QUINTO.- De acuerdo con el art 139 de la Ley de la Jurisdicción Contencioso-administrativa, en la vigente redacción (aplicable al caso por obra de la disposición transitoria única de la Ley 37/2011), procedería imponer las costas, por vencimiento, a la parte demandante; si bien, habida cuenta de las dudas de derecho que la cuestión controvertida ha suscitado a la Sala, hasta el punto de cambiar su criterio a la vista de la STS de 8 de octubre de 2019, entendemos que está justificada su no imposición a ninguna de las partes intervinientes.

Vistos los artículos citados, sus concordantes y demás de general y pertinente aplicación,

Fallo

1.-Desestimamos el recurso contencioso-administrativo.

2.-No ha lugar a efectuar pronunciamiento de condena en costas.

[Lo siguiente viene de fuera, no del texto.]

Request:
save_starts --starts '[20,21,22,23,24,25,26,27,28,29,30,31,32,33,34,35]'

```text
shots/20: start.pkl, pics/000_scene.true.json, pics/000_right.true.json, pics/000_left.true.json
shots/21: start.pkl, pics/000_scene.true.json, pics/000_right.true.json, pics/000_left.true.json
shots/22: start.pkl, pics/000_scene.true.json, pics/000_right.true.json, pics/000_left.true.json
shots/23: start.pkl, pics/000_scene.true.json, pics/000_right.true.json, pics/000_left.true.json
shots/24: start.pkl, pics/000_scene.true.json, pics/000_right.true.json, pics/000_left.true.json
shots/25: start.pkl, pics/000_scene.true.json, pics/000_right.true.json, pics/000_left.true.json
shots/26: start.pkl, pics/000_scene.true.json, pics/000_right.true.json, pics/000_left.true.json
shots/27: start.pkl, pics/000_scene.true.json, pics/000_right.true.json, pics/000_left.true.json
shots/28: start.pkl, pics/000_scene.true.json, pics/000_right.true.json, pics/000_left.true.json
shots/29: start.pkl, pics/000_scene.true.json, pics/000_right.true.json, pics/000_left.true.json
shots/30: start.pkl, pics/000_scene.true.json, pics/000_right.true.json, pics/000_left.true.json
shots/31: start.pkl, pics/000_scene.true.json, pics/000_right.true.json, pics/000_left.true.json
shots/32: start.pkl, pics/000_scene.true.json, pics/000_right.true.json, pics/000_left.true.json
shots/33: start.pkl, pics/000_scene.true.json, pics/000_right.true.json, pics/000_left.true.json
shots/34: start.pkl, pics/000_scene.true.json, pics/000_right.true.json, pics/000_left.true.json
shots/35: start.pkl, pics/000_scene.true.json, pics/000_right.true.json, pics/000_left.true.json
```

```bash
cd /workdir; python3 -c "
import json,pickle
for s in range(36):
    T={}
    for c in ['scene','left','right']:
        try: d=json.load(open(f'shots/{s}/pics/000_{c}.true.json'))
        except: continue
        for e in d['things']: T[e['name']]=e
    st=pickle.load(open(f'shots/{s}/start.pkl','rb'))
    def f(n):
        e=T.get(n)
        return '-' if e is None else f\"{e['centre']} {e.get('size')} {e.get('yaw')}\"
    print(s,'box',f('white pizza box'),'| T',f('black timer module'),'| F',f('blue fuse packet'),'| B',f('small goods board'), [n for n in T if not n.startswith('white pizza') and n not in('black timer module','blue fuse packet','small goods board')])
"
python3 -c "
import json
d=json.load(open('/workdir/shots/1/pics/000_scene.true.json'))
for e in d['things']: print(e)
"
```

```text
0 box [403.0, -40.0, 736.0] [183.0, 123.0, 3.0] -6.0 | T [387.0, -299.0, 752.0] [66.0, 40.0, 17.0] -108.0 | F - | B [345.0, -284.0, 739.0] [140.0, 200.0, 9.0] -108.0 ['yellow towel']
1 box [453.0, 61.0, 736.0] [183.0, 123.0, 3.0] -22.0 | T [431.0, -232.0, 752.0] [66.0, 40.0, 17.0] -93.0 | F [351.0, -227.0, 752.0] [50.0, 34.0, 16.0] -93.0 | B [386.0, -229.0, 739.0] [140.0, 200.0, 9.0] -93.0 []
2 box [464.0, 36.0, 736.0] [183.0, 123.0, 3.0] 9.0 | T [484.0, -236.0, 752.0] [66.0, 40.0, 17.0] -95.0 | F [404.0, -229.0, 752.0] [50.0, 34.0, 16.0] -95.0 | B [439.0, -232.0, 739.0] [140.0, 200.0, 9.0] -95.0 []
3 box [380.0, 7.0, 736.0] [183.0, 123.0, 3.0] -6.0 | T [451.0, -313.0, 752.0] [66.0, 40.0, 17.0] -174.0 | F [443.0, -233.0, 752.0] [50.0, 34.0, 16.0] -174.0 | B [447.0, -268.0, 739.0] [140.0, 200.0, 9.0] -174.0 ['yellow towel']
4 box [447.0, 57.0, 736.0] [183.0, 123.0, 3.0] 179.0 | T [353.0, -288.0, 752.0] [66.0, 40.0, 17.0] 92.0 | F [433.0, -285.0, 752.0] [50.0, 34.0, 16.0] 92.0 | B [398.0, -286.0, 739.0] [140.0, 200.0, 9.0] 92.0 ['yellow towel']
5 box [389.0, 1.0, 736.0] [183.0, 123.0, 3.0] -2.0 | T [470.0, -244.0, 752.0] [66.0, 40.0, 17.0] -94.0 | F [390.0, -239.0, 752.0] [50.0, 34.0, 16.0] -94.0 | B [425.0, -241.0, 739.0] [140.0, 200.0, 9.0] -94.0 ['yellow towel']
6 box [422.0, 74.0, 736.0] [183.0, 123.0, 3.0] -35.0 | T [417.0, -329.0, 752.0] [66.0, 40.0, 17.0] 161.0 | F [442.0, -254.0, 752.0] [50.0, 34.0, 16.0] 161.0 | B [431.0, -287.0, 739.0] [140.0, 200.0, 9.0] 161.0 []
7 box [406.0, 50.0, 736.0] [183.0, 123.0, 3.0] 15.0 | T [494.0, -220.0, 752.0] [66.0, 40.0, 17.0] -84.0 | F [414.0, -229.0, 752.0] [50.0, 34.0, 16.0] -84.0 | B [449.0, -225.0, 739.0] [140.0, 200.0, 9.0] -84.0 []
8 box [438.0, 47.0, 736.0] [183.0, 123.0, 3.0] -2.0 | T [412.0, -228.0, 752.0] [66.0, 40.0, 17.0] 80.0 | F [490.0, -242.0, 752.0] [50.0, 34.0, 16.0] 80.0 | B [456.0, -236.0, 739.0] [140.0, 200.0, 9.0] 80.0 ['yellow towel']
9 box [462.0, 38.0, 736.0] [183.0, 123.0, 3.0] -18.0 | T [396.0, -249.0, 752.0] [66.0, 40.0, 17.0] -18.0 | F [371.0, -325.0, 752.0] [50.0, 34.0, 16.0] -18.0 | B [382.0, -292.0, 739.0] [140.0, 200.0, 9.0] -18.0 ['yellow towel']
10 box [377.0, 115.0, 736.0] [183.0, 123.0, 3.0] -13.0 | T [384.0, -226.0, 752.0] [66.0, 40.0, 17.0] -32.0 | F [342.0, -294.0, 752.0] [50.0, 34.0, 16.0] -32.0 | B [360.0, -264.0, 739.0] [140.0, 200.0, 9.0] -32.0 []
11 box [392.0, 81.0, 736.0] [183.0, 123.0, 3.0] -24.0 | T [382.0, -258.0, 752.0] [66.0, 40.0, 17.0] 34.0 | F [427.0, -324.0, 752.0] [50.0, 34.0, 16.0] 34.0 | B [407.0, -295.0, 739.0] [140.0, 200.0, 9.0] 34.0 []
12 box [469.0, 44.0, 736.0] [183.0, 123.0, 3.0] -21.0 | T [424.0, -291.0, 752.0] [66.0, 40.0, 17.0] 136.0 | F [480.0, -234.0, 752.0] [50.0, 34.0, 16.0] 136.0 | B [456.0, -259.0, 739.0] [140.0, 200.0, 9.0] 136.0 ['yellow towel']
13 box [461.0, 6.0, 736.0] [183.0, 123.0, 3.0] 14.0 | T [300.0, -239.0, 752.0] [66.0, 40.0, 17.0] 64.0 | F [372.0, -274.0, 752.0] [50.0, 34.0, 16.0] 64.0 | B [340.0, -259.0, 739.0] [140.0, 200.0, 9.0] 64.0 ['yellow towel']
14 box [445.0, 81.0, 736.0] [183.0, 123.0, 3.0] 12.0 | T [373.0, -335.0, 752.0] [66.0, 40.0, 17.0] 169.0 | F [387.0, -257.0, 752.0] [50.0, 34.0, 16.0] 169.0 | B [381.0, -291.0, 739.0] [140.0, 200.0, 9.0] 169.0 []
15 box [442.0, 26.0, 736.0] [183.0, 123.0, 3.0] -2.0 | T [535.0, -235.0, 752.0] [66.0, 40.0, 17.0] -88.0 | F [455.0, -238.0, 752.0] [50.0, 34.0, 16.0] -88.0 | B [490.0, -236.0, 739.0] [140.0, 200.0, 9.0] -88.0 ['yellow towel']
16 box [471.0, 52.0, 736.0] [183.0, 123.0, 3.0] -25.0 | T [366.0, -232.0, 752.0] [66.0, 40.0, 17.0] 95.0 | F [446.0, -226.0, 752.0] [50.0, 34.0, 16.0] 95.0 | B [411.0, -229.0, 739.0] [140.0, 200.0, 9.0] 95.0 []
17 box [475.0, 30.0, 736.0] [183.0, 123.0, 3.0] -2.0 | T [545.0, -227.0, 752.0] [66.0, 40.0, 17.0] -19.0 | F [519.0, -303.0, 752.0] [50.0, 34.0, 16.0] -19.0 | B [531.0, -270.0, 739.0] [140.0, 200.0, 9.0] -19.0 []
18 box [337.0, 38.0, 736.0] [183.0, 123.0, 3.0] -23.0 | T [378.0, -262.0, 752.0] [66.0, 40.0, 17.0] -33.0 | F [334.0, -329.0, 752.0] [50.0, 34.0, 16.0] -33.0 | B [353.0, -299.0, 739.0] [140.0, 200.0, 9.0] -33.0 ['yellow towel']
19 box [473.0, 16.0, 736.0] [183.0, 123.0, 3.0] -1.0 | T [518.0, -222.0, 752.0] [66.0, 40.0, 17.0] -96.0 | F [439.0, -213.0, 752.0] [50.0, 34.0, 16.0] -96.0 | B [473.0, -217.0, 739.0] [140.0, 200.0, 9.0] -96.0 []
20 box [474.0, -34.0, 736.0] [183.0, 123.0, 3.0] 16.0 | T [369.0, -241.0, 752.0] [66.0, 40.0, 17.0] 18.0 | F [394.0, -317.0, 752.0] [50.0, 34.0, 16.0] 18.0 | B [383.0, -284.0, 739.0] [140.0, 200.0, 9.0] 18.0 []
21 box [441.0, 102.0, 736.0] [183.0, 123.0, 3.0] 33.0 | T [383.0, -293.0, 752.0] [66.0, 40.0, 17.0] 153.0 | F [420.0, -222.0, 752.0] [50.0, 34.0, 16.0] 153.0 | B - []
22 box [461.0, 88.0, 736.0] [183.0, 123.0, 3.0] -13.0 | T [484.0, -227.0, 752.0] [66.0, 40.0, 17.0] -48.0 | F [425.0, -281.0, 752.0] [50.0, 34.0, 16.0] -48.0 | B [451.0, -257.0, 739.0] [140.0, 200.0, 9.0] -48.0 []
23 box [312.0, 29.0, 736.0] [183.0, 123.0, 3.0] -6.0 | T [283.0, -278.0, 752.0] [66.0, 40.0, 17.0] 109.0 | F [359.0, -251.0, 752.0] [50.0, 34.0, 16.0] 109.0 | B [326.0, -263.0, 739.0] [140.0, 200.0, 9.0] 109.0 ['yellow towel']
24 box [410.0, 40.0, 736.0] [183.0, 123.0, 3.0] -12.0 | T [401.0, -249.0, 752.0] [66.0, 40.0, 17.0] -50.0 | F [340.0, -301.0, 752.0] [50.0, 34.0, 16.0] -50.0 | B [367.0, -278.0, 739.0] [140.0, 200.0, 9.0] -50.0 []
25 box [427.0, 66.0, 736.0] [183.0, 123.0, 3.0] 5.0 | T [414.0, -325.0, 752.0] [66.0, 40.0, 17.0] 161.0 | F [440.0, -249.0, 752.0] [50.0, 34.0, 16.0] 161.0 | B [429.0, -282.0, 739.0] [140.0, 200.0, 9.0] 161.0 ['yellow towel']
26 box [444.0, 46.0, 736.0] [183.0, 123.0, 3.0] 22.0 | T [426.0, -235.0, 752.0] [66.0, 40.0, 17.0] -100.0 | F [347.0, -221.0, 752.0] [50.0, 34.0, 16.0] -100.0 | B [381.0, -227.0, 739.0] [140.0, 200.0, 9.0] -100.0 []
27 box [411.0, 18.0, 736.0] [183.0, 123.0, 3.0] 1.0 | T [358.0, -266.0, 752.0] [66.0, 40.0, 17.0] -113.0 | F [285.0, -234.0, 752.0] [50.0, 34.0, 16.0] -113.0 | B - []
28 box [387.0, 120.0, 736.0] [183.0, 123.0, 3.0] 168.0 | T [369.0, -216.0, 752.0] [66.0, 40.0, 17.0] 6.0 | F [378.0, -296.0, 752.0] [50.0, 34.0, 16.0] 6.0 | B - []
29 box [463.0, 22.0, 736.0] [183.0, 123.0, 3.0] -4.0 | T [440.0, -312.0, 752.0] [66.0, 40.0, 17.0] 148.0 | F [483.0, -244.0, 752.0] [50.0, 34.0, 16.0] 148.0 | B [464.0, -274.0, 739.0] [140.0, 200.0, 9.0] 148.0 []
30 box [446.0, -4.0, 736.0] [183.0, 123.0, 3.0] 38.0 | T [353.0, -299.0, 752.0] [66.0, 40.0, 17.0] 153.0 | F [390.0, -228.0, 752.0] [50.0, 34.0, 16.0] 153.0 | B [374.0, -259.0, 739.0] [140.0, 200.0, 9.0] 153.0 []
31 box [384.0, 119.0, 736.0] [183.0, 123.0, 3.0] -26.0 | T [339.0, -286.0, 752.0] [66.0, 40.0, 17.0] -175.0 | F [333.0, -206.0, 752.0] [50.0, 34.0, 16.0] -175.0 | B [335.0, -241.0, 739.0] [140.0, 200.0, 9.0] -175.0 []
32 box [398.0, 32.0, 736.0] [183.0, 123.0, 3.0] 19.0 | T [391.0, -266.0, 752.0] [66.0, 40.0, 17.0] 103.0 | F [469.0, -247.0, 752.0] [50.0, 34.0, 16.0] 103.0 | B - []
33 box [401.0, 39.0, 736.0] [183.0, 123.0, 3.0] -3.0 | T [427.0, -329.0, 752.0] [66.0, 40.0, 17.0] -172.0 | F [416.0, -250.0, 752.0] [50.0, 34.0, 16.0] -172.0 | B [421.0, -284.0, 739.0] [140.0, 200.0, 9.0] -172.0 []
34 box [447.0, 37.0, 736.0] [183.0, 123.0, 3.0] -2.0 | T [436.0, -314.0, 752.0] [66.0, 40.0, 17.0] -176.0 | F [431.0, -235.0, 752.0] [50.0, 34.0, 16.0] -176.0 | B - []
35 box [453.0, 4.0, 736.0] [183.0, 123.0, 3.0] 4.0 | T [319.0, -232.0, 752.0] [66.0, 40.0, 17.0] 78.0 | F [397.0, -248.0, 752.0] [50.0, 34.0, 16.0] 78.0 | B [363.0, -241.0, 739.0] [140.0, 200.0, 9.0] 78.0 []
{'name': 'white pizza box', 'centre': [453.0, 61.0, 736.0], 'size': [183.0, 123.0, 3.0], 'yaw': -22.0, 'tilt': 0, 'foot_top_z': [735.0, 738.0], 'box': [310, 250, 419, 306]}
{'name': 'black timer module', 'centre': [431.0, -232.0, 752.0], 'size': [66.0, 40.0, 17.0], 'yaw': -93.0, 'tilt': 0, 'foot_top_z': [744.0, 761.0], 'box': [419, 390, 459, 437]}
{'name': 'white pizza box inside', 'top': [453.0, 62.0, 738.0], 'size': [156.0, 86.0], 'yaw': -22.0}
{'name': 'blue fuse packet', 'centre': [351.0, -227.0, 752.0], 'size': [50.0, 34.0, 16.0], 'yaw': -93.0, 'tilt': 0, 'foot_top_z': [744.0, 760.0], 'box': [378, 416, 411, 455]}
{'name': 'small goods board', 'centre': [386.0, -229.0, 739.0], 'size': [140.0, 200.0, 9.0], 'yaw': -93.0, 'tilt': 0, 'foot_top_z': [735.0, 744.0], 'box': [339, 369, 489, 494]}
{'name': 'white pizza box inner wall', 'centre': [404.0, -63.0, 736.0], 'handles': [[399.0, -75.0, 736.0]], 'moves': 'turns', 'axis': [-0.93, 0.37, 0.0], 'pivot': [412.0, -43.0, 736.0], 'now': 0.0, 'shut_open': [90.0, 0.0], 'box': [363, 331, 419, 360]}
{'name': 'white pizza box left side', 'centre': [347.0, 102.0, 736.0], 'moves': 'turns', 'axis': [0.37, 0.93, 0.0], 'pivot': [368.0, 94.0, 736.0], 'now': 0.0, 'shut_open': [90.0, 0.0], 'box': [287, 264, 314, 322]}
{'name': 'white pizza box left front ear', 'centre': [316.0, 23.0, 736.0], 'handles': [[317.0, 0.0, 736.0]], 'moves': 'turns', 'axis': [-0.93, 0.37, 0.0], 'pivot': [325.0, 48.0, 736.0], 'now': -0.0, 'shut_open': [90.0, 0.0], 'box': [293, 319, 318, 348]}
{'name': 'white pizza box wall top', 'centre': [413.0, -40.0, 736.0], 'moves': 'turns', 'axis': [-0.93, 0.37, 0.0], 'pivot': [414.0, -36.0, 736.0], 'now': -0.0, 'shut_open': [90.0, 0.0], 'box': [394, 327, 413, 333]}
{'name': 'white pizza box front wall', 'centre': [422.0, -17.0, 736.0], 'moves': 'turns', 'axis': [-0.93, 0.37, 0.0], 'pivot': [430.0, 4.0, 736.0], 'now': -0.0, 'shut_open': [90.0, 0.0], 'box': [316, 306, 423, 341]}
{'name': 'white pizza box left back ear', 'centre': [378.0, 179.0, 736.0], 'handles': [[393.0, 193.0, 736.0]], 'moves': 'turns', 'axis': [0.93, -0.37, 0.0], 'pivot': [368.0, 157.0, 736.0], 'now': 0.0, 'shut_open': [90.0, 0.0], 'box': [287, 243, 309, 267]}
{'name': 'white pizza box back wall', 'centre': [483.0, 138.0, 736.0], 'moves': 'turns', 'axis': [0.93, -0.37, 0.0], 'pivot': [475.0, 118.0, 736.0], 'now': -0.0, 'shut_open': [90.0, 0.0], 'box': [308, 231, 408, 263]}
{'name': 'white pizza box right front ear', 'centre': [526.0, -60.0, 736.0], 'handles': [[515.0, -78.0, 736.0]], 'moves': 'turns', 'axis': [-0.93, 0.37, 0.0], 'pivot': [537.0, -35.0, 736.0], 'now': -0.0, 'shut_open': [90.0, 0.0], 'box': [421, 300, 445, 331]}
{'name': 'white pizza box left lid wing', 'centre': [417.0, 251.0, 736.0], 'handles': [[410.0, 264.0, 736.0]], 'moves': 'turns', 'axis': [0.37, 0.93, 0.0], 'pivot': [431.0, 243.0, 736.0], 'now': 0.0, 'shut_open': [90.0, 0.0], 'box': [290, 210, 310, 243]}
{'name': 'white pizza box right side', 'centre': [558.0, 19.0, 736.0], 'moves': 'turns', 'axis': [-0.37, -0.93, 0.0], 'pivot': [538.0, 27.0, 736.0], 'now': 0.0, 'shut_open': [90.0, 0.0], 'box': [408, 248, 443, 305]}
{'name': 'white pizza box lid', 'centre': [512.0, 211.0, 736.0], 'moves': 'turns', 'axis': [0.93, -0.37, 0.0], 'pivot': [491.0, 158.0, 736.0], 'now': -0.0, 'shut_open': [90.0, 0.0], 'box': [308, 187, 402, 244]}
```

Notifíquese, con indicación de que contra la presente sentencia cabe recurso de casación para ante la Sala 3ª del Tribunal Supremo, que habrá de prepararse por medio de escrito presentado ante esta Sala en el plazo de treinta días, contados desde el siguiente al de su notificación. No obstante, si la notificación se realiza durante la vigencia de la suspensión de plazos procesales establecida en el Real Decreto 463/2020, de 14 de marzo, de declaración del estado de alarma, y sucesivas prórrogas, el plazo comenzará a contar desde el día siguiente a aquél en que quede levantada dicha suspensión de plazos.

Así, por esta nuestra Sentencia, lo pronunciamos, mandamos y firmamos.

PUBLICACIÓN.-Leída y publicada ha sido la anterior Sentencia por el Ilmo. Sr. Magistrado D. Jaime LozanoIbáñez, estando celebrando audiencia en el día de su fecha la Sala de lo Contencioso Administrativo que la firma, y de lo que como Secretario, certifico en Albacete, a veintidós de mayo de dos mil veinte.